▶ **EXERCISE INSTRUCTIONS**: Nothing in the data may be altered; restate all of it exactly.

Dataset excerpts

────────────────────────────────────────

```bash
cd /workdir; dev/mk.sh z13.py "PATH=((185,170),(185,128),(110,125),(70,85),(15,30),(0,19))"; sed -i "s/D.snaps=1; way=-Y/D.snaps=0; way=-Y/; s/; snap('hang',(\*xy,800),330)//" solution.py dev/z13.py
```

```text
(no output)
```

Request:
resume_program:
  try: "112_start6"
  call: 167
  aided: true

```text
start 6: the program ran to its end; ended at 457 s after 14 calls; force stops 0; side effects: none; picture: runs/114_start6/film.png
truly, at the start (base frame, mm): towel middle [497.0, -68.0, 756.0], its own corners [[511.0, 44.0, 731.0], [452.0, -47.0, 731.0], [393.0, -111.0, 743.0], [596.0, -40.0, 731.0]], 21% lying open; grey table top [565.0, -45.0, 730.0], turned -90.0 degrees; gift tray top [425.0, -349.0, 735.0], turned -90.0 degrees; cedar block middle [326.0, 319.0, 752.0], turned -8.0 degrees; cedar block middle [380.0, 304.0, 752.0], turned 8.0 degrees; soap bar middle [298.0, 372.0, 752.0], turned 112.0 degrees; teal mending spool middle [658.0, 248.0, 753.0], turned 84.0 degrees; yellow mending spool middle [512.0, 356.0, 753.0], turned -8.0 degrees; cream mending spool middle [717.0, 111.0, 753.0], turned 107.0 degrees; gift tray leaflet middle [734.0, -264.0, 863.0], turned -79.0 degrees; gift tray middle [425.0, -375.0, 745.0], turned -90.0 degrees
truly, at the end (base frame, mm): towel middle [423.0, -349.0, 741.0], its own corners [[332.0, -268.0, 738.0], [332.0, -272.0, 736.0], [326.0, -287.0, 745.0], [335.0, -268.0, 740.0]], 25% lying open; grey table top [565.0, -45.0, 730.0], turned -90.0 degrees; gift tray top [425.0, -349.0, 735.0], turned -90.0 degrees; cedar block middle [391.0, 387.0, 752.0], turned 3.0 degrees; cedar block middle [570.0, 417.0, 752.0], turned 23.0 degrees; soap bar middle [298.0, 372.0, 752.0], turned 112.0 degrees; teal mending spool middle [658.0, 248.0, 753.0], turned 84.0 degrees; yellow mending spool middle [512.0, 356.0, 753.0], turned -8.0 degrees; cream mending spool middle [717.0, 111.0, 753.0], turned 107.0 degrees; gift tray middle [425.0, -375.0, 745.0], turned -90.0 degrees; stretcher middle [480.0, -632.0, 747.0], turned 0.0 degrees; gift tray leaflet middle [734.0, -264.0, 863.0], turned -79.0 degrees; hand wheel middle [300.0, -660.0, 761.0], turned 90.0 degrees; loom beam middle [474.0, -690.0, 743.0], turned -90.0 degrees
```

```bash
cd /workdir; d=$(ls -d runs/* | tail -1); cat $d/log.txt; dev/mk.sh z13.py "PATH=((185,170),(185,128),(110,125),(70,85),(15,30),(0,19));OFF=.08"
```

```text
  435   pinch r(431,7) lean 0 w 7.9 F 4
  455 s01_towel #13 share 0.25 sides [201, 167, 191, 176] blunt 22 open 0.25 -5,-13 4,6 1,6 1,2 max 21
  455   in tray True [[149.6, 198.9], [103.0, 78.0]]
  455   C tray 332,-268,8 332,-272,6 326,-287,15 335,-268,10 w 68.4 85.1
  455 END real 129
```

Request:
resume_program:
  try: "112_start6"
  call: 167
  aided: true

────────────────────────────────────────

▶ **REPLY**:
```bash
cd /workdir; dev/mk.sh z13.py "PATH=((185,170),(185,128),(110,125),(70,85),(15,30),(0,19))"; sed -i "s/D.snaps=1; way=-Y/D.snaps=0; way=-Y/; s/; snap('hang',(\*xy,800),330)//" solution.py dev/z13.py
```

```text
(no output)
```

Request:
resume_program:
  try: "112_start6"
  call: 167
  aided: true

```text
start 6: the program ran to its end; ended at 457 s after 14 calls; force stops 0; side effects: none; picture: runs/114_start6/film.png
truly, at the start (base frame, mm): towel middle [497.0, -68.0, 756.0], its own corners [[511.0, 44.0, 731.0], [452.0, -47.0, 731.0], [393.0, -111.0, 743.0], [596.0, -40.0, 731.0]], 21% lying open; grey table top [565.0, -45.0, 730.0], turned -90.0 degrees; gift tray top [425.0, -349.0, 735.0], turned -90.0 degrees; cedar block middle [326.0, 319.0, 752.0], turned -8.0 degrees; cedar block middle [380.0, 304.0, 752.0], turned 8.0 degrees; soap bar middle [298.0, 372.0, 752.0], turned 112.0 degrees; teal mending spool middle [658.0, 248.0, 753.0], turned 84.0 degrees; yellow mending spool middle [512.0, 356.0, 753.0], turned -8.0 degrees; cream mending spool middle [717.0, 111.0, 753.0], turned 107.0 degrees; gift tray leaflet middle [734.0, -264.0, 863.0], turned -79.0 degrees; gift tray middle [425.0, -375.0, 745.0], turned -90.0 degrees
truly, at the end (base frame, mm): towel middle [423.0, -349.0, 741.0], its own corners [[332.0, -268.0, 738.0], [332.0, -272.0, 736.0], [326.0, -287.0, 745.0], [335.0, -268.0, 740.0]], 25% lying open; grey table top [565.0, -45.0, 730.0], turned -90.0 degrees; gift tray top [425.0, -349.0, 735.0], turned -90.0 degrees; cedar block middle [391.0, 387.0, 752.0], turned 3.0 degrees; cedar block middle [570.0, 417.0, 752.0], turned 23.0 degrees; soap bar middle [298.0, 372.0, 752.0], turned 112.0 degrees; teal mending spool middle [658.0, 248.0, 753.0], turned 84.0 degrees; yellow mending spool middle [512.0, 356.0, 753.0], turned -8.0 degrees; cream mending spool middle [717.0, 111.0, 753.0], turned 107.0 degrees; gift tray middle [425.0, -375.0, 745.0], turned -90.0 degrees; stretcher middle [480.0, -632.0, 747.0], turned 0.0 degrees; gift tray leaflet middle [734.0, -264.0, 863.0], turned -79.0 degrees; hand wheel middle [300.0, -660.0, 761.0], turned 90.0 degrees; loom beam middle [474.0, -690.0, 743.0], turned -90.0 degrees
```

```bash
cd /workdir; d=$(ls -d runs/* | tail -1); cat $d/log.txt; dev/mk.sh z13.py "PATH=((185,170),(185,128),(110,125),(70,85),(15,30),(0,19));OFF=.08"
```

```text
  435   pinch r(431,7) lean 0 w 7.9 F 4
  455 s01_towel #13 share 0.25 sides [201, 167, 191, 176] blunt 22 open 0.25 -5,-13 4,6 1,6 1,2 max 21
  455   in tray True [[149.6, 198.9], [103.0, 78.0]]
  455   C tray 332,-268,8 332,-272,6 326,-287,15 335,-268,10 w 68.4 85.1
  455 END real 129
```

Request:
resume_program:
  try: "112_start6"
  call: 167
  aided: true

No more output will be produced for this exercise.